Because of its patient volume, TO is able to dedicate two (soon to be three) physicians to a leukemia and bone marrow transplantation service. Practices lacking this option may find it expedient to direct appropriate patients to quality referral centers, and admit certain patients to oncology hospitalist services where available. “If you are comfortable with the hospitalist service, consider using it,” Patton says. “However, patients may not accept the idea of having to go to a centralized hospital.”
Similarly, some oncologists may not accept the idea that they needn't handle every aspect of patient care. “Compulsion in a physician is not always a desirable trait,” Patton says.

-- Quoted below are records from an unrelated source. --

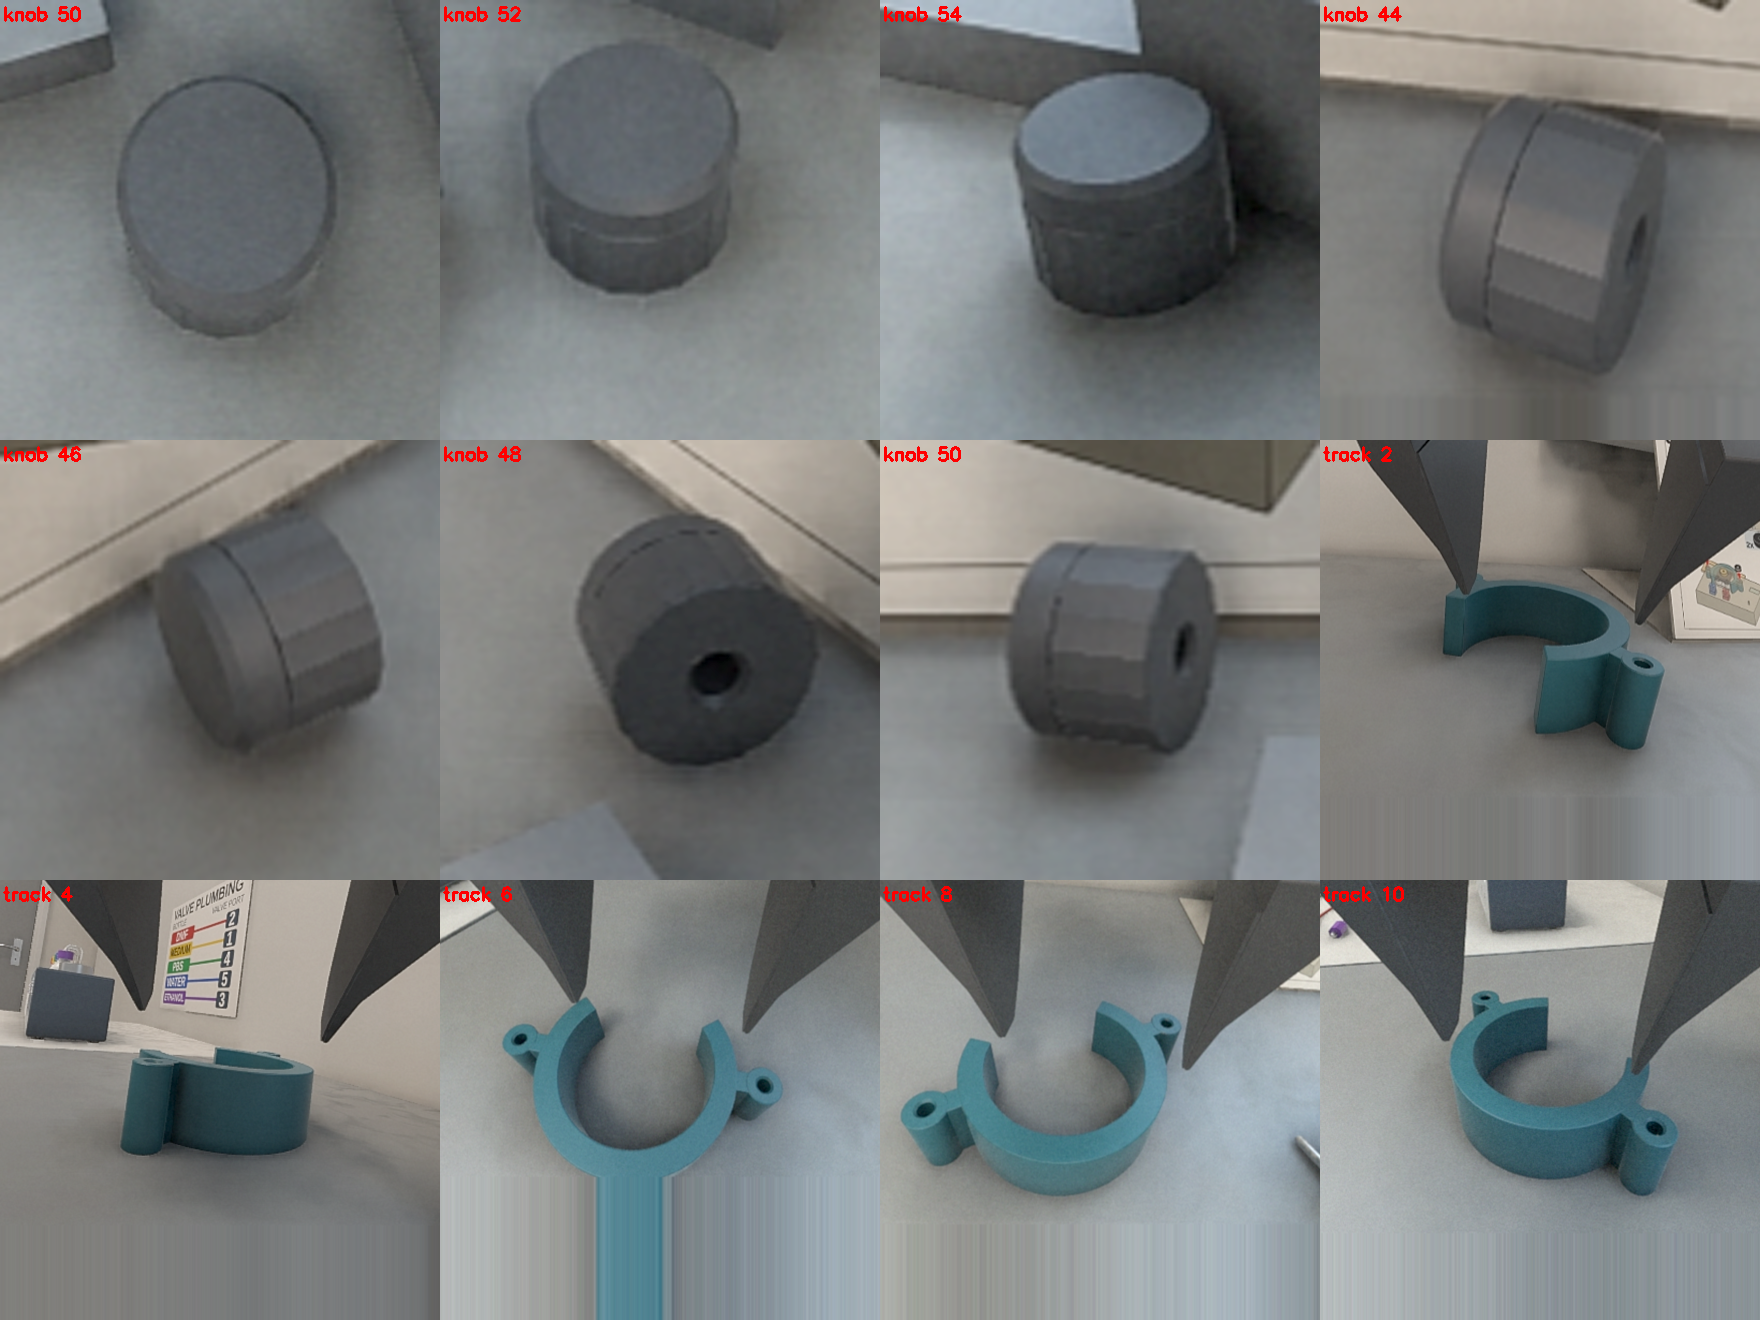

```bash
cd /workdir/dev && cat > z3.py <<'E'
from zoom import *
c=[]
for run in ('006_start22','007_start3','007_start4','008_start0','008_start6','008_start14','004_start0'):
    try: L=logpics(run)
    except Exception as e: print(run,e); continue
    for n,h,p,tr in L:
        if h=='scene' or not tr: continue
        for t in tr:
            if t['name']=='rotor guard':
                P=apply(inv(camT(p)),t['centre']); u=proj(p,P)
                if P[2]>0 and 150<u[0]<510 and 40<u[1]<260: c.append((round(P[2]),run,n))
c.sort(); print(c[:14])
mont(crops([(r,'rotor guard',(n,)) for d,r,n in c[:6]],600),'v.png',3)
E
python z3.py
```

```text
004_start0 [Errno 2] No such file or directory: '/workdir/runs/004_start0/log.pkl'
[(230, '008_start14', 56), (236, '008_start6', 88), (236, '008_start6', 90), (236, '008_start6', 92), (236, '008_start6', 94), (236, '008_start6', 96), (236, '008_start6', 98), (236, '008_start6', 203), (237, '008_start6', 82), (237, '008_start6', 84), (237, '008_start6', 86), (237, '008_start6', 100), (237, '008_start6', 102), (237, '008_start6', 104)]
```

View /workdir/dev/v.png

The partners at New Mexico Oncology Hematology Consultants (NMOHC) maintain that it is easier for them to do something themselves than to explain it to another physician or physician extender. That is why, with the exception of night and weekend calls, the nine medical oncologists prefer to follow-up with their own hospital inpatients. “I am there for my patients just as I would want my doctor to be there for me if I were a cancer patient,” says Barbara McAneny, MD, NMOHC Chief Executive Officer.
So far, the partners have decided against implementing any rounding model that involves rotating duties. Instead, each physician conducts rounds in the morning and sees emergency admissions after office hours. If another physician, including a hospitalist, admits one of their patients for a non–cancer-related condition, the doctor always visits that patient and consults as requested.
Practices with oncologists who “do it all themselves” may jeopardize both job satisfaction and the ability to remain financially viable. For example, NMOHC offers advanced imaging services. If NMOHC realizes an anticipated increase in volume at its more outlying hospitals, it may become necessary to assign those patients to the on-call physician. Patients wishing to be seen by their own doctors would need to go to a more centrally located facility. “Periodically we discuss that some day we may need to adopt the model of assigning a single doctor to one hospital,” McAneny says. “But we're not there yet.”
These practices—one that may hire a dedicated hospitalist, one that relies heavily on physician extenders, and one at which additional revenue sources offset a self-described inefficient rounding model—illustrate some ways oncologists make time for hospital rounds despite the pressure to maintain fiscal soundness by optimizing office hours.